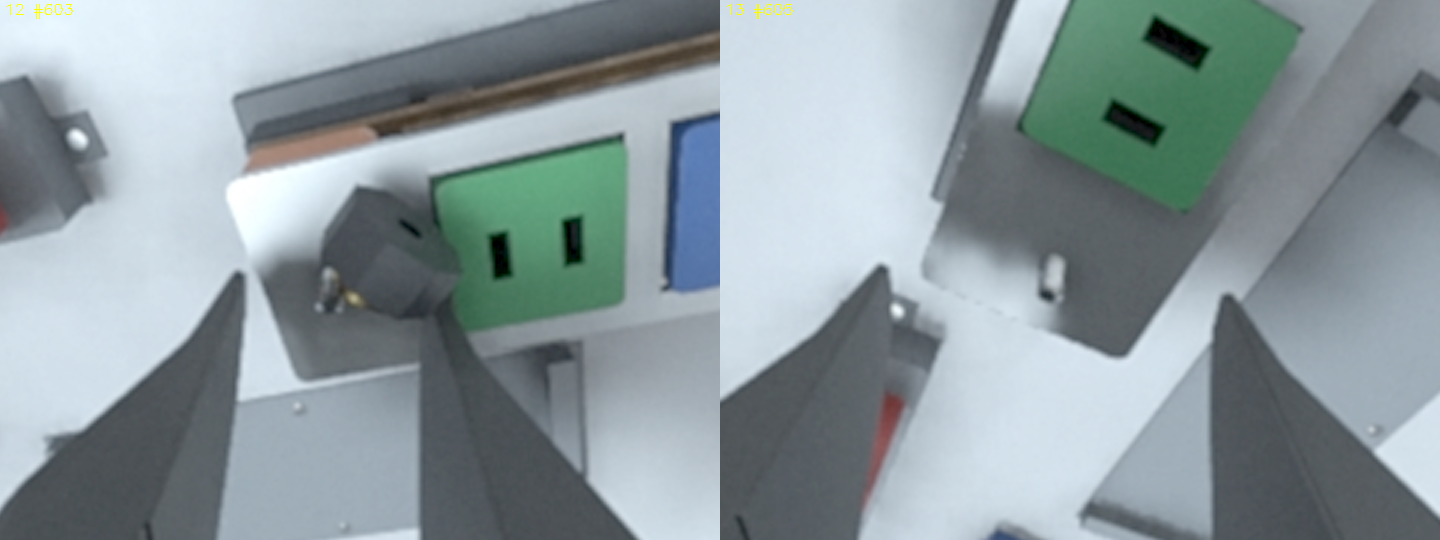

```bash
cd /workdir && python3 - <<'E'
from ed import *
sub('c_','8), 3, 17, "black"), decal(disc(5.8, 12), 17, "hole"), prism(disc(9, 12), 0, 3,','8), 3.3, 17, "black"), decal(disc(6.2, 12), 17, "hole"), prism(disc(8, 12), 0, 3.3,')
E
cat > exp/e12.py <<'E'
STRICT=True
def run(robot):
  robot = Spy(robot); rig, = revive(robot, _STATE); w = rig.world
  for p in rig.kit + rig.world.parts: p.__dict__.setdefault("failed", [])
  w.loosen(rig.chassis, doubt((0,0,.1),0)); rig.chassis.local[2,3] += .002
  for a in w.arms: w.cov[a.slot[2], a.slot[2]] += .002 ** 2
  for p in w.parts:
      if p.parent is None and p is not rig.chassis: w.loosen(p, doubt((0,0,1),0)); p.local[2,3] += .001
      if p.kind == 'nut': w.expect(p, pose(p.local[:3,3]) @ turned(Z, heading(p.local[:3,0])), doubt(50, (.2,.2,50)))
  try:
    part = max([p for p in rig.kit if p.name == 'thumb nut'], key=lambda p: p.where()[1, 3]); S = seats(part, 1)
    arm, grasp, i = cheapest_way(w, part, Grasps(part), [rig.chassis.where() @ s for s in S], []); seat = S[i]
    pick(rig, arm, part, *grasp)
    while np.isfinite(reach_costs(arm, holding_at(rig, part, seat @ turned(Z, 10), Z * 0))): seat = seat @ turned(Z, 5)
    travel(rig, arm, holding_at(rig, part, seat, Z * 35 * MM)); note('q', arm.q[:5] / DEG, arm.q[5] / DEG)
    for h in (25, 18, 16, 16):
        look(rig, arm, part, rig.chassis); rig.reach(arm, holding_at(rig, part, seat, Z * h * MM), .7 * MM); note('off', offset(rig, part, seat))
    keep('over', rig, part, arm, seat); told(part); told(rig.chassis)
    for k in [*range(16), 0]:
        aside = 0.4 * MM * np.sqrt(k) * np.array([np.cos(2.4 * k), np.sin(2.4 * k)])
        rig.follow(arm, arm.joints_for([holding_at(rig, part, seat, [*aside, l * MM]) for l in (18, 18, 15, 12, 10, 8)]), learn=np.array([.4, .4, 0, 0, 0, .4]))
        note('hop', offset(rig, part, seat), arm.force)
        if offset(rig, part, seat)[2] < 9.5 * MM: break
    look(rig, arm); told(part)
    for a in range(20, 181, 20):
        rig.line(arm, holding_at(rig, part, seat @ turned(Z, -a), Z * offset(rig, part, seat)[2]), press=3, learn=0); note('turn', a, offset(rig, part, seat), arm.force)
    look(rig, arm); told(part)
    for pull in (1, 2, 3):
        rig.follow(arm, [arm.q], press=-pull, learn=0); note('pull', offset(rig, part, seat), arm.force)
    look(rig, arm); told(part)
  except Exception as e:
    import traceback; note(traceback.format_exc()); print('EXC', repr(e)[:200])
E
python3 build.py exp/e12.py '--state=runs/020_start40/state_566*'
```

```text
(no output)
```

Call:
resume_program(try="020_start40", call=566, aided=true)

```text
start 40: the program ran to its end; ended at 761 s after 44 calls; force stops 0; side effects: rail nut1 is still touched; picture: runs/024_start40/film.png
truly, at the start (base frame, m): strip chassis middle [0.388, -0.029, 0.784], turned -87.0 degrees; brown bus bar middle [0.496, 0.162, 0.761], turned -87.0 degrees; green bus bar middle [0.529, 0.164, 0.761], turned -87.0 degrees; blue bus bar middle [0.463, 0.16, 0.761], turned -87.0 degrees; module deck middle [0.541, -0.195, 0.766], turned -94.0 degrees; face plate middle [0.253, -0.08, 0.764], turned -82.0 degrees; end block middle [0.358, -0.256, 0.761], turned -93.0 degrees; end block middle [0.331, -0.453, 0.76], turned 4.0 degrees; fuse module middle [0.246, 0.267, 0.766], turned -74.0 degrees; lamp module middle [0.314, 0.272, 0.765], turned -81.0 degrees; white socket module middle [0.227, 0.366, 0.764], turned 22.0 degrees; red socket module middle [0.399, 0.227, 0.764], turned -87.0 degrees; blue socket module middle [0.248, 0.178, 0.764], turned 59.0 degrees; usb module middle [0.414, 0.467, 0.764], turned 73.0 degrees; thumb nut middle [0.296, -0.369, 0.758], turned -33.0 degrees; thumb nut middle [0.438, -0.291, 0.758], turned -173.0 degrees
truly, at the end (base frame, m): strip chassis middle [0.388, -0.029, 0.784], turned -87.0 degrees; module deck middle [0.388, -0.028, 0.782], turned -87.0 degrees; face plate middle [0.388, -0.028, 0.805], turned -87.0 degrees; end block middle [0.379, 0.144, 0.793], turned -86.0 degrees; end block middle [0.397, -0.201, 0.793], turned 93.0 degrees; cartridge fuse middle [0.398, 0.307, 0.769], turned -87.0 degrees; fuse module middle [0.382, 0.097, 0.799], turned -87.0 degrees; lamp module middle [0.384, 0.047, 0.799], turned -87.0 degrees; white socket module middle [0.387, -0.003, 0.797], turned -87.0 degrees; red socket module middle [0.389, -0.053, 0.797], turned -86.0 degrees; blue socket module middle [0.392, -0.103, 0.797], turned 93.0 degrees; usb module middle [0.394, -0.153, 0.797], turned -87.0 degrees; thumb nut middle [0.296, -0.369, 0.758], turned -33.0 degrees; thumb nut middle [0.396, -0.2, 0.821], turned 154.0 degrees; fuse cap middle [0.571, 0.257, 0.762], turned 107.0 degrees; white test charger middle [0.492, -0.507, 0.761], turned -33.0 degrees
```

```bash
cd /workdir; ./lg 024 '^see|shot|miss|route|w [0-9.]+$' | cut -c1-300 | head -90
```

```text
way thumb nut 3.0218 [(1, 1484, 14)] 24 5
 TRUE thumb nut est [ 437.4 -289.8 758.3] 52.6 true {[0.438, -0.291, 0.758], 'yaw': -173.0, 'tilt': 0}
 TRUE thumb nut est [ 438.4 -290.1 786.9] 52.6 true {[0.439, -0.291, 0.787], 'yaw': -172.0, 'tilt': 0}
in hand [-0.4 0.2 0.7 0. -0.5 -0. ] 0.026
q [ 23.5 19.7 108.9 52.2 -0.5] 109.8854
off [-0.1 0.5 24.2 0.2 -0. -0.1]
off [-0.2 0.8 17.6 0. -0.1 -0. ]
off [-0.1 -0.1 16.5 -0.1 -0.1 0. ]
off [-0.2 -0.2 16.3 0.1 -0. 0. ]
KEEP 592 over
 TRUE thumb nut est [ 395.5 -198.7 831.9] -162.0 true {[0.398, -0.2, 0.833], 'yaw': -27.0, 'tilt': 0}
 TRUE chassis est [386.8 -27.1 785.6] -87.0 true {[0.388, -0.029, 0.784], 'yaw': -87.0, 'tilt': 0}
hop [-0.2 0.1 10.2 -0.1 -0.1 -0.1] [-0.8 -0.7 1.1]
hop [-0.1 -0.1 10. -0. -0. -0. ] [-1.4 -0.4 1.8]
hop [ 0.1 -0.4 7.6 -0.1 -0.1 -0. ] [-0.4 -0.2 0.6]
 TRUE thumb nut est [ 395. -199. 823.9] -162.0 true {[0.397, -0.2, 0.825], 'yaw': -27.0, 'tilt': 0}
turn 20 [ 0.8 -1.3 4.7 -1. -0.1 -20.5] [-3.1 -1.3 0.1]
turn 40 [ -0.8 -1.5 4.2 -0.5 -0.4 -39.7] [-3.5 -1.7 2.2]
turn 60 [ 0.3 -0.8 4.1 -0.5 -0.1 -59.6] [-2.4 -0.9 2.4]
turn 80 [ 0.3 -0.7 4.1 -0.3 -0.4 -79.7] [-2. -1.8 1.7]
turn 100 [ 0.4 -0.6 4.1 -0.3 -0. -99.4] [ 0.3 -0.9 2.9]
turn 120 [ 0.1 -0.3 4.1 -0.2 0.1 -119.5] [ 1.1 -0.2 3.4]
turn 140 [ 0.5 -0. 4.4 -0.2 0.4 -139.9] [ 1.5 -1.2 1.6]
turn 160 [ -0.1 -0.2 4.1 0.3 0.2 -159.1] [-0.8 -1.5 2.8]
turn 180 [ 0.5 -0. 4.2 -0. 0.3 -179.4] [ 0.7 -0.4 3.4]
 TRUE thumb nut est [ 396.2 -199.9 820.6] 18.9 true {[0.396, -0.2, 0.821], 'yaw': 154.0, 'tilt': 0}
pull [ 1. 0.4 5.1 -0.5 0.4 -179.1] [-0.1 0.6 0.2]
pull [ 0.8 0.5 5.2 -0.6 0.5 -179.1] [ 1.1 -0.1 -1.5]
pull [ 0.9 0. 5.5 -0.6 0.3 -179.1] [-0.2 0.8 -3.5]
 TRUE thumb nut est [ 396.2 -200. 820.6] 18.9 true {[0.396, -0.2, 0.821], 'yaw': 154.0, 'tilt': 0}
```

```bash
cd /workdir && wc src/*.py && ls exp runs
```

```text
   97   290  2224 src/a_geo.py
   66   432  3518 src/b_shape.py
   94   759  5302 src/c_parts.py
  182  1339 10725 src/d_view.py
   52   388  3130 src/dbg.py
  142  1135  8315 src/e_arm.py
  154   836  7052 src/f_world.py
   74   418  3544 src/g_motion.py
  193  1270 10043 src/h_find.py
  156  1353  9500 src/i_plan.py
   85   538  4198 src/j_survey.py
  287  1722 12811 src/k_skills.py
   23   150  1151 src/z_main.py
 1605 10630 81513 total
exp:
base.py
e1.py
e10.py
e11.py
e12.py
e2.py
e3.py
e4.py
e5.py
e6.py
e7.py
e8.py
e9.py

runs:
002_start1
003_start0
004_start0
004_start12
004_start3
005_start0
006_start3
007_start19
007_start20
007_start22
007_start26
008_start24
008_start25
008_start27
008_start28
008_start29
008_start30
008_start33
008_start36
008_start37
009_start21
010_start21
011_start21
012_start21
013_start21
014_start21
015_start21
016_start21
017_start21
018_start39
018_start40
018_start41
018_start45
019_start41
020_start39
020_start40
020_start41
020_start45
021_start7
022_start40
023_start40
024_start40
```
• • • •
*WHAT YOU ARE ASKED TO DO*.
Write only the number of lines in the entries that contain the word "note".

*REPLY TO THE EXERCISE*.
6